There was criticism in France when tickets for athletics went on sale for nearly 700 euros ($775), but organisers argue that hundreds of thousands for other sports have been sold at the lowest price of 24 euros.

Seven million tickets have been sold already, out of a total 10 million.

“It is fantastic to know that there is that level of expectation,” Estanguet said. “On the other side, of course, we also know that that’s something we cannot match and there will not be enough tickets to answer this level of expectation.”

ATHLETES WILL LIKE OLYMPIC VILLAGE: BACH

International Olympic Commi­t­tee president Thomas Bach toured the under-construction Athletes’ Village for the 2024 Olympics on Tuesday and said the 10,500 competitors would be “very happy” there.

“I know that they will be very happy. I even had the opportunity to test the bed and I can assure them they will sleep very well in these beds,” Bach said.

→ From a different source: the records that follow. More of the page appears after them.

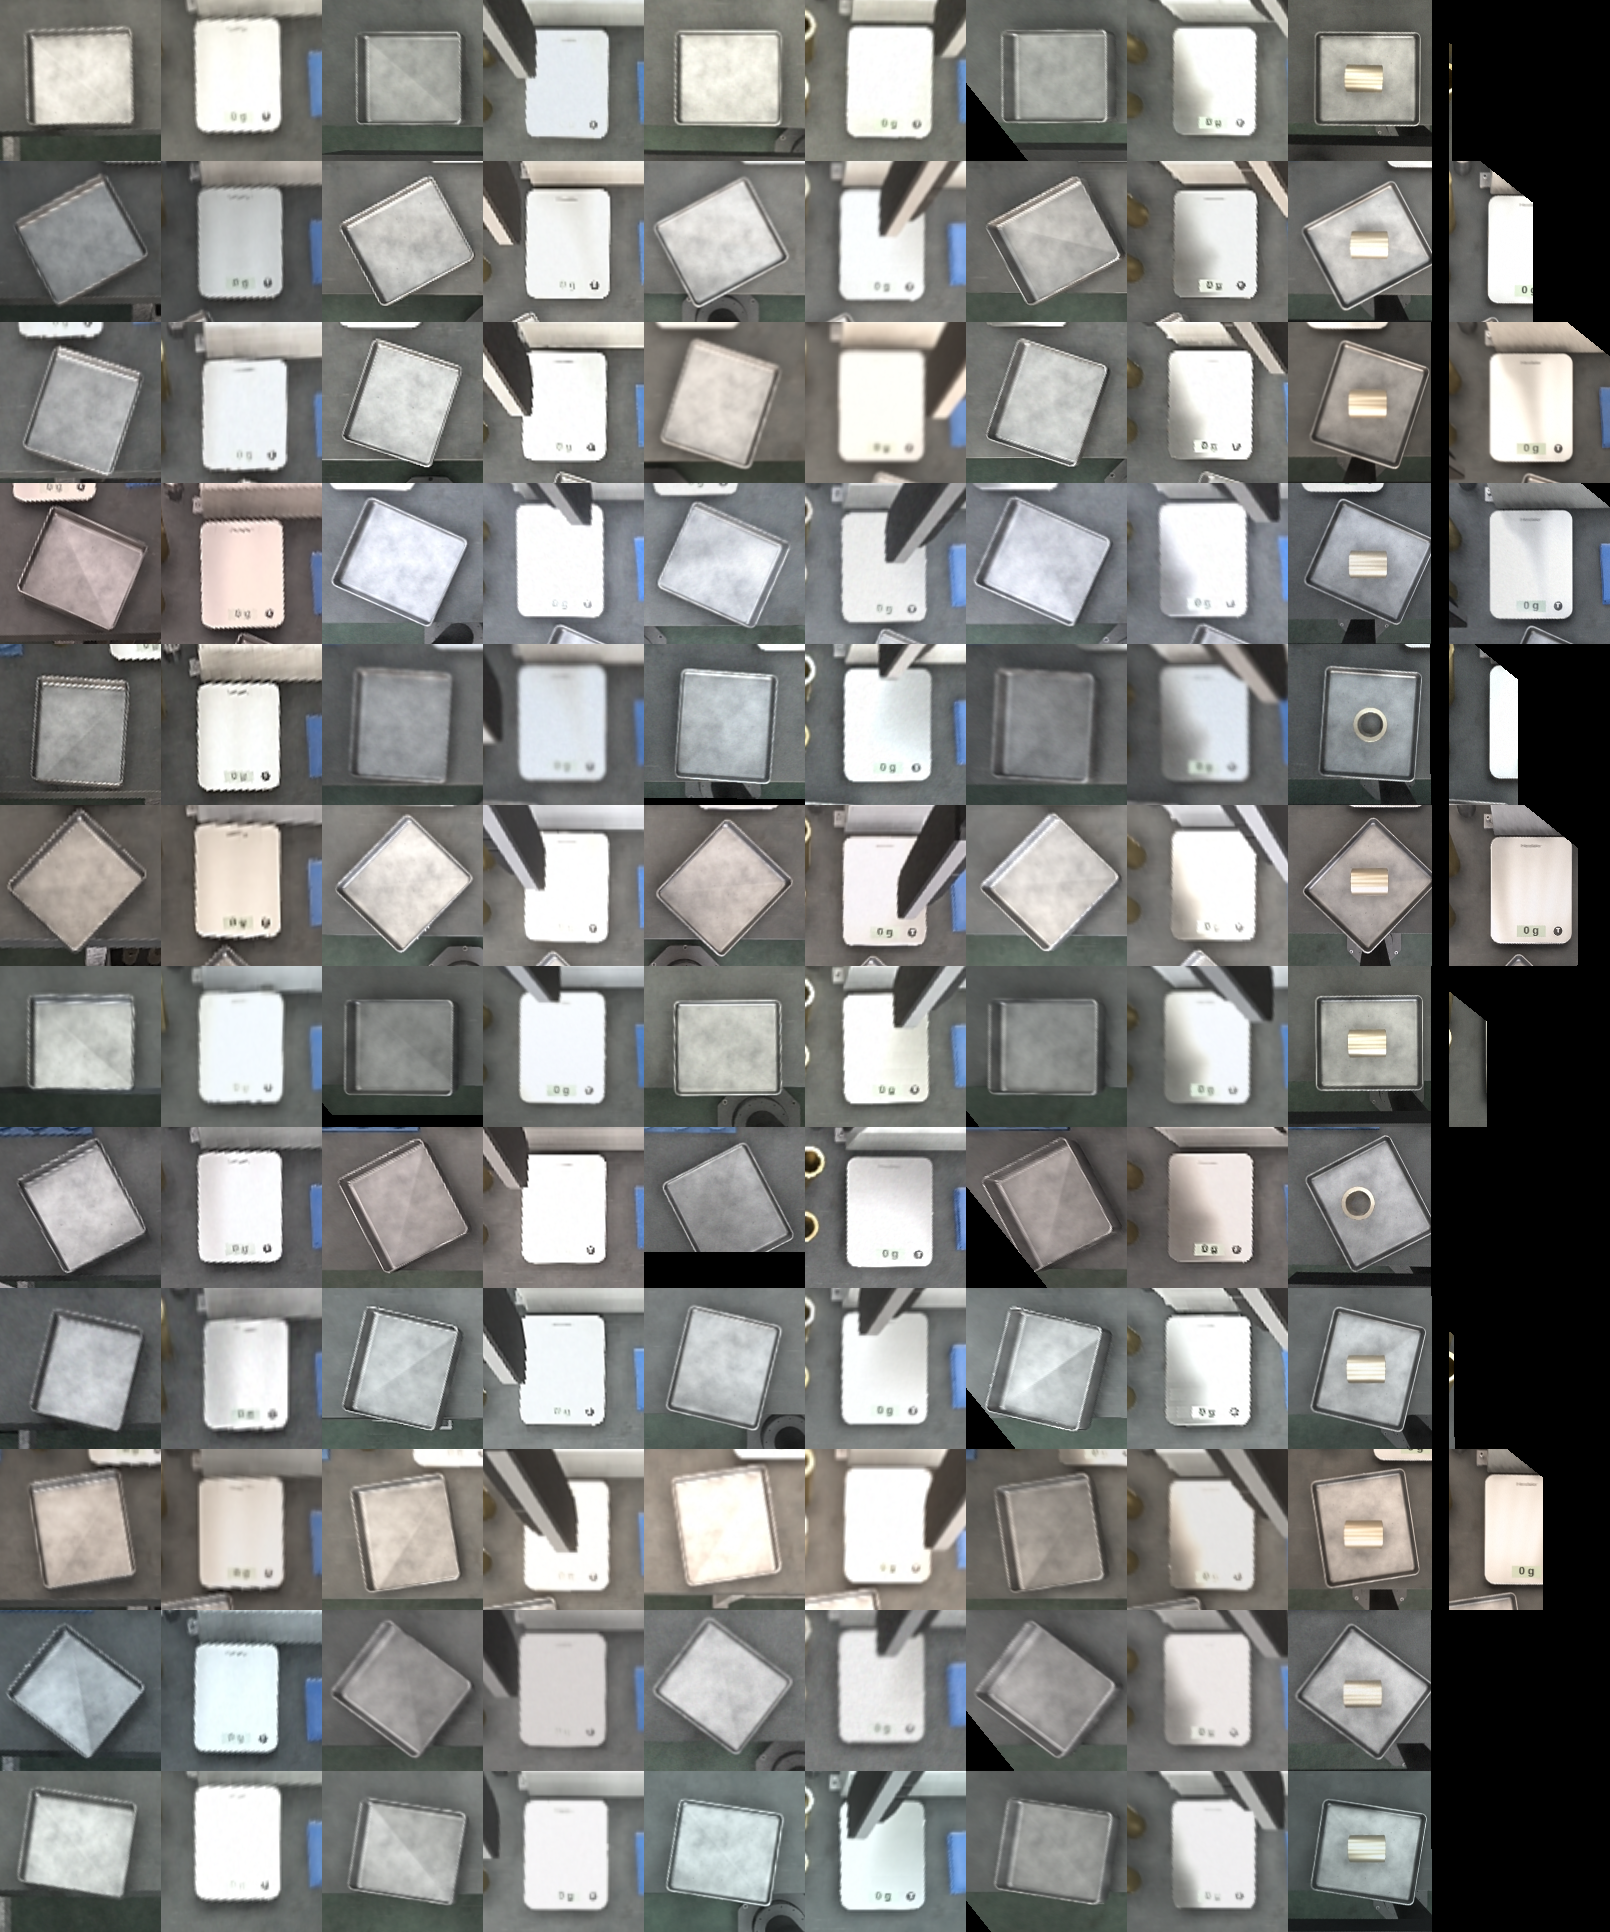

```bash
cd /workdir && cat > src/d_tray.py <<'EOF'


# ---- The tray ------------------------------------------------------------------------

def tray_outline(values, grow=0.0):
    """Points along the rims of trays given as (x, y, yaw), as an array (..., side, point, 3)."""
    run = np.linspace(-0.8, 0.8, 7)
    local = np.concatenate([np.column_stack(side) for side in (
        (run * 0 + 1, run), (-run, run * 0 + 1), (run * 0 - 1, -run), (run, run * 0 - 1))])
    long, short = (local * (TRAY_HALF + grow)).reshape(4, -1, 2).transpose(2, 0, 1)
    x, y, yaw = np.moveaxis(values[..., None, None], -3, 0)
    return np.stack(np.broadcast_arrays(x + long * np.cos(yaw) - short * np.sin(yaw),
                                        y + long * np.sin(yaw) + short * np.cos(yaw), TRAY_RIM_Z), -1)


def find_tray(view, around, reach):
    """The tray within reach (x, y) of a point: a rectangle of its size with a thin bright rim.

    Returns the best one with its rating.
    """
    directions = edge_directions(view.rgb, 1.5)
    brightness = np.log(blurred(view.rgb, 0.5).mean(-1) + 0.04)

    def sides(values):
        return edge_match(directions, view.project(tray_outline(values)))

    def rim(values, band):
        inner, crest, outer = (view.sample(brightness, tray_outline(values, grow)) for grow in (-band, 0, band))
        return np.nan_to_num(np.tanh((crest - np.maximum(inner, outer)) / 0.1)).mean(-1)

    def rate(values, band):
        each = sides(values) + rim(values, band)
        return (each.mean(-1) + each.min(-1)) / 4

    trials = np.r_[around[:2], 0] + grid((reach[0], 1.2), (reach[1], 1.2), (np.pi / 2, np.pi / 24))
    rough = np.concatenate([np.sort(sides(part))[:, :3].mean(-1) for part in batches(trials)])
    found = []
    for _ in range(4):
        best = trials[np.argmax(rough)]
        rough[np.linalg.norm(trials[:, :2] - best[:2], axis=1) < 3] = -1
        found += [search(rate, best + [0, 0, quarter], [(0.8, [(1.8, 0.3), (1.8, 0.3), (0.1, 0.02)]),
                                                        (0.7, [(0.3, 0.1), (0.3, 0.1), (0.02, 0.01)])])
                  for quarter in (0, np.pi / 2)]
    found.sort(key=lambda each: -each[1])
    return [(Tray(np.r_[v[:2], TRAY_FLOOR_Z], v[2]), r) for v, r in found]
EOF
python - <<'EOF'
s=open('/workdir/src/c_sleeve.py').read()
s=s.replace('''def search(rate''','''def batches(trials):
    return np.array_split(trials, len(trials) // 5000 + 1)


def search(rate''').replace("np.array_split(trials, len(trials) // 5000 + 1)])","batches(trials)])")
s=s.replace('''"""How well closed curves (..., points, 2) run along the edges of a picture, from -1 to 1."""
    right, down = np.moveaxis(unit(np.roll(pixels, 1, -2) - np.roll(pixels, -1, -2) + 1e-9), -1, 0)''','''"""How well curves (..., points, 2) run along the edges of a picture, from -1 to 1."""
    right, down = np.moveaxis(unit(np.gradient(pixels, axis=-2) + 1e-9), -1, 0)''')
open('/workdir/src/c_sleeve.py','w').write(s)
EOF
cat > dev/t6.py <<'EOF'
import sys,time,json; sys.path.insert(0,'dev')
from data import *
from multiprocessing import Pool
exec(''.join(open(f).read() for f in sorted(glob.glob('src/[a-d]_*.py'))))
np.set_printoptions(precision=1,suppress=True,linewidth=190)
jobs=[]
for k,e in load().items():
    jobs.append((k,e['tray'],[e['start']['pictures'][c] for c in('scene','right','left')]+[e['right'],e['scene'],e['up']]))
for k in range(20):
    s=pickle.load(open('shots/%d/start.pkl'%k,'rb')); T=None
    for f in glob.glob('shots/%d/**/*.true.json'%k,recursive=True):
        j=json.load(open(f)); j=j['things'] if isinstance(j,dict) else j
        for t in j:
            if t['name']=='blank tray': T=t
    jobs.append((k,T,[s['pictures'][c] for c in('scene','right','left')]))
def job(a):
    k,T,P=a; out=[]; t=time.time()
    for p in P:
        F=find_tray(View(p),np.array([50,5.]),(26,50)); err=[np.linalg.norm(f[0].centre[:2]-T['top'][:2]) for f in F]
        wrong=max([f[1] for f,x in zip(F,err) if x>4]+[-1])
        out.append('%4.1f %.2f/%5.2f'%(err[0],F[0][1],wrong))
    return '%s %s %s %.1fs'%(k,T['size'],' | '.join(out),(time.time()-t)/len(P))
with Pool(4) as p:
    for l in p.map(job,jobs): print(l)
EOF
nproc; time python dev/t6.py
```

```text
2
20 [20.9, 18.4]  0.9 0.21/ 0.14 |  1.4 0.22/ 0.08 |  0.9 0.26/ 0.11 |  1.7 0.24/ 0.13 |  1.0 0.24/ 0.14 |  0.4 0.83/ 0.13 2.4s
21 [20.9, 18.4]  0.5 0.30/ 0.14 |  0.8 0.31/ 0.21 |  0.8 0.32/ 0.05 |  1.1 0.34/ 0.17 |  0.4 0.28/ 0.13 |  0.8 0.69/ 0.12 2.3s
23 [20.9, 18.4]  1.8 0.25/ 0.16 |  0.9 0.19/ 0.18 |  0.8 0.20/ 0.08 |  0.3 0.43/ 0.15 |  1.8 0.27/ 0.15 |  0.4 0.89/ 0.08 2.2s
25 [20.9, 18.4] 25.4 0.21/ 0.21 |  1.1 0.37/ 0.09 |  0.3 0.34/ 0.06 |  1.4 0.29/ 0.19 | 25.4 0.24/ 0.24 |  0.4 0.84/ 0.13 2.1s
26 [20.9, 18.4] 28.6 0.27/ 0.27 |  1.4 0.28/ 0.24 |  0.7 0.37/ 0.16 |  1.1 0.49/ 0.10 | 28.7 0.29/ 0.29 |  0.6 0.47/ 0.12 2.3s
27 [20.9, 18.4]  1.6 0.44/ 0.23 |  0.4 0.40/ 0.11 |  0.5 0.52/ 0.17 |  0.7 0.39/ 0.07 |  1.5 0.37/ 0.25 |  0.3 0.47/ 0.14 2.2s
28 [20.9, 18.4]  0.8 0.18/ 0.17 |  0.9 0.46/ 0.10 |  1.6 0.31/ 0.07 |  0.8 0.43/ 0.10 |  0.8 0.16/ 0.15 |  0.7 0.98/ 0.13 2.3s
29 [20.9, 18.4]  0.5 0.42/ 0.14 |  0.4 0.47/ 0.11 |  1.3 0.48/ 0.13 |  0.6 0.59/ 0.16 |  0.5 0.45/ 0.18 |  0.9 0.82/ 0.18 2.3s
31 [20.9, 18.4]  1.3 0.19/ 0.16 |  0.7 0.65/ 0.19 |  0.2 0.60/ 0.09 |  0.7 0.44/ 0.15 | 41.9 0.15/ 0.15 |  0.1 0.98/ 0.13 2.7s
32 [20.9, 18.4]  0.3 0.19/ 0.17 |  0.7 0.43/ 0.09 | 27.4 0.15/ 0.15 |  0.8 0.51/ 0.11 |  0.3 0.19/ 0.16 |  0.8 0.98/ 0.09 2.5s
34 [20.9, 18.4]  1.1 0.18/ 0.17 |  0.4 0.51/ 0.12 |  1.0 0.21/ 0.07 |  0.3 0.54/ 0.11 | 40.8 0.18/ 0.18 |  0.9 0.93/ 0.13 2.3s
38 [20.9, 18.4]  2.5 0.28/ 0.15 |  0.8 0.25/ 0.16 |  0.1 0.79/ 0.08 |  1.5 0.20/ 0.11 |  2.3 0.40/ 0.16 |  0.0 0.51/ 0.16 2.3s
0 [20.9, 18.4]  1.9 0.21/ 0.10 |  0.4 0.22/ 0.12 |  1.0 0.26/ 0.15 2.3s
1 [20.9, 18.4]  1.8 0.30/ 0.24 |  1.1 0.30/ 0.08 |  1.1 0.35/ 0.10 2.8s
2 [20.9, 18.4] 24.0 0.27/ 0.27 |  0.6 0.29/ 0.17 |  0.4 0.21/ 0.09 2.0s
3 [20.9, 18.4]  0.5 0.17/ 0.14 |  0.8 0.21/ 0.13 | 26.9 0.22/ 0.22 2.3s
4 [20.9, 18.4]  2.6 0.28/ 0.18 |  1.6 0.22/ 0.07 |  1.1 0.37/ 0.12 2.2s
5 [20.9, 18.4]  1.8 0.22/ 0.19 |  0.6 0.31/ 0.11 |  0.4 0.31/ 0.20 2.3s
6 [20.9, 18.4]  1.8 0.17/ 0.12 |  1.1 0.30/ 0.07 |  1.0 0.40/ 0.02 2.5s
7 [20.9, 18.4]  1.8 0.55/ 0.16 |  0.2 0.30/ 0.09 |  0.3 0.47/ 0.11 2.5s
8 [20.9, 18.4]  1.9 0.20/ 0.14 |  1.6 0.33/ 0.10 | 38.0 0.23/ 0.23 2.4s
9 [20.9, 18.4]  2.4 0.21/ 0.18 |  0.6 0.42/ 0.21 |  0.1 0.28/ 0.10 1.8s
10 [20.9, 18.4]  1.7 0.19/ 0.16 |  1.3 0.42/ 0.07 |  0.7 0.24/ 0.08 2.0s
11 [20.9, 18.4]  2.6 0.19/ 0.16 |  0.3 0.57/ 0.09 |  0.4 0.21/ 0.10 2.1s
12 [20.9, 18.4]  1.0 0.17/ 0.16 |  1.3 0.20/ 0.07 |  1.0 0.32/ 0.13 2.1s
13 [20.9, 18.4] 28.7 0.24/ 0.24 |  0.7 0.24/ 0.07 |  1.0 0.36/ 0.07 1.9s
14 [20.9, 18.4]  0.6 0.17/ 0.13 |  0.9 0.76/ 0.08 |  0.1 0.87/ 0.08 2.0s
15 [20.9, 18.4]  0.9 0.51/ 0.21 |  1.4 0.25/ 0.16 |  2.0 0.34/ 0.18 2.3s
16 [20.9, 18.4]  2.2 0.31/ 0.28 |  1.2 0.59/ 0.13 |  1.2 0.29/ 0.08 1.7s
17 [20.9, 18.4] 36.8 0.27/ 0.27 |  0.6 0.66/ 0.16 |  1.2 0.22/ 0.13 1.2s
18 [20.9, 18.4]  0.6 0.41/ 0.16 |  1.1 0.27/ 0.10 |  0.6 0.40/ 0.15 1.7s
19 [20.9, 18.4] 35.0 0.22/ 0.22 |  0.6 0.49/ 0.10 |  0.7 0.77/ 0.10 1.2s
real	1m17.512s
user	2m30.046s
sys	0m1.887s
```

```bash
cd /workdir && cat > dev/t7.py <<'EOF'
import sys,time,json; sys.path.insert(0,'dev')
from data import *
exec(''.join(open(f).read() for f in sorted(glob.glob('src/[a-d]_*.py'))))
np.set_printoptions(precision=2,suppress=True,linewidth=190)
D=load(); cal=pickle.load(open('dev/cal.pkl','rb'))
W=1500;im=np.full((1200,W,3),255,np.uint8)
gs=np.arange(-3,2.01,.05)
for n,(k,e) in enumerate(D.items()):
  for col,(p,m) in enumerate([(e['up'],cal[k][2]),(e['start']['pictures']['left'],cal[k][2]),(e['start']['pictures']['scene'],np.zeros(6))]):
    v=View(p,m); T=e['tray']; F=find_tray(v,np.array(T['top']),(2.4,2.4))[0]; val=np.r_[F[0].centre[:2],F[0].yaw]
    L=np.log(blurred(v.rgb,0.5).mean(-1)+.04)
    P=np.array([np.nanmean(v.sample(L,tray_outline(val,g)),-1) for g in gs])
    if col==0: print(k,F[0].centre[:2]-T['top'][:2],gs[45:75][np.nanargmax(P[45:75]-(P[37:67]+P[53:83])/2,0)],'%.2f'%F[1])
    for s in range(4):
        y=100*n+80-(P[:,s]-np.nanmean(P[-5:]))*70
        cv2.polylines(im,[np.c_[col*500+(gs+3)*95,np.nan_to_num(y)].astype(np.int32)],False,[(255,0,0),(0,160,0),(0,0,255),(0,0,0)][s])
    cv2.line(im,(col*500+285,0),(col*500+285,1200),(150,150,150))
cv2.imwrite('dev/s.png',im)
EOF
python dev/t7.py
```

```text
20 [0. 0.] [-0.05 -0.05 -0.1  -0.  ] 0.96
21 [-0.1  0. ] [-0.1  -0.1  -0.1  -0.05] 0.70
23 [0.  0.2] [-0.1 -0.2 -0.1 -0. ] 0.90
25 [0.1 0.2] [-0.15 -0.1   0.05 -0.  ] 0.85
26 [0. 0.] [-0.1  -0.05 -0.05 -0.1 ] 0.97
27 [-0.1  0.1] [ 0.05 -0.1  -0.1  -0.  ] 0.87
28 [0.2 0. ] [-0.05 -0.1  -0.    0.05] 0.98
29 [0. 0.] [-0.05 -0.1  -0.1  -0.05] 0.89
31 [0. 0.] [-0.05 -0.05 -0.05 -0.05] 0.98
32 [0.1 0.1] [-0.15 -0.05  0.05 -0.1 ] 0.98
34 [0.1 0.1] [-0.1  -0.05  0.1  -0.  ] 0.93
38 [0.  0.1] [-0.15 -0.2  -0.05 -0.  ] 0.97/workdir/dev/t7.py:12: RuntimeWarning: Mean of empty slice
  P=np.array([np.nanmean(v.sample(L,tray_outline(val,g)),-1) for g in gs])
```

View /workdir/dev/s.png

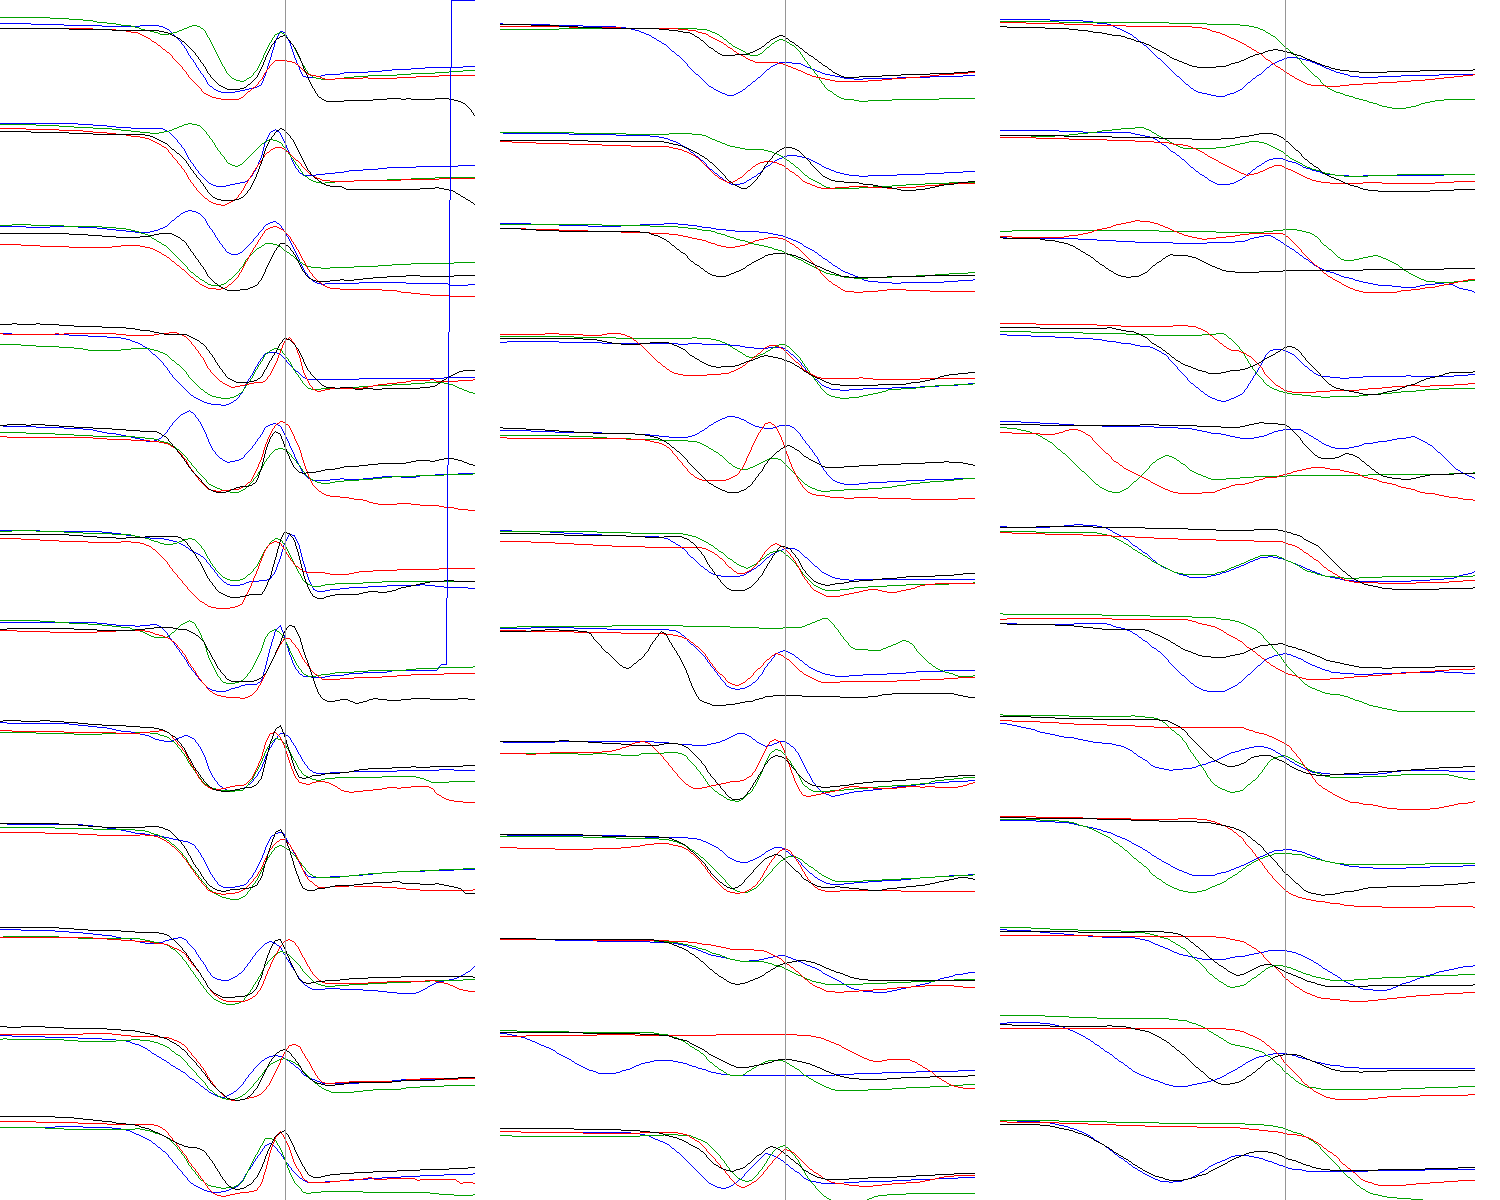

The Olympics chief is in Paris to mark Wednesday’s one-year-to-go anniversary.

He spent some time visiting the site in Saint-Denis to the north of Paris and declared the Village to be “extremely well-planned” and “very compact”.

The bedrooms in the Athletes’ Village have been designed without air conditioning, but organisers promise they will be naturally cooled.

“There the organising committee has taken a great effort and many measures... so that they can produce a temperature six degrees minus [lower] than outside,” Bach said.

Usain Bolt, the now-retired Jamaican sprinter who won eight Olympic gold medals, also tried out the torch and promised: “I will be here next year with my family”.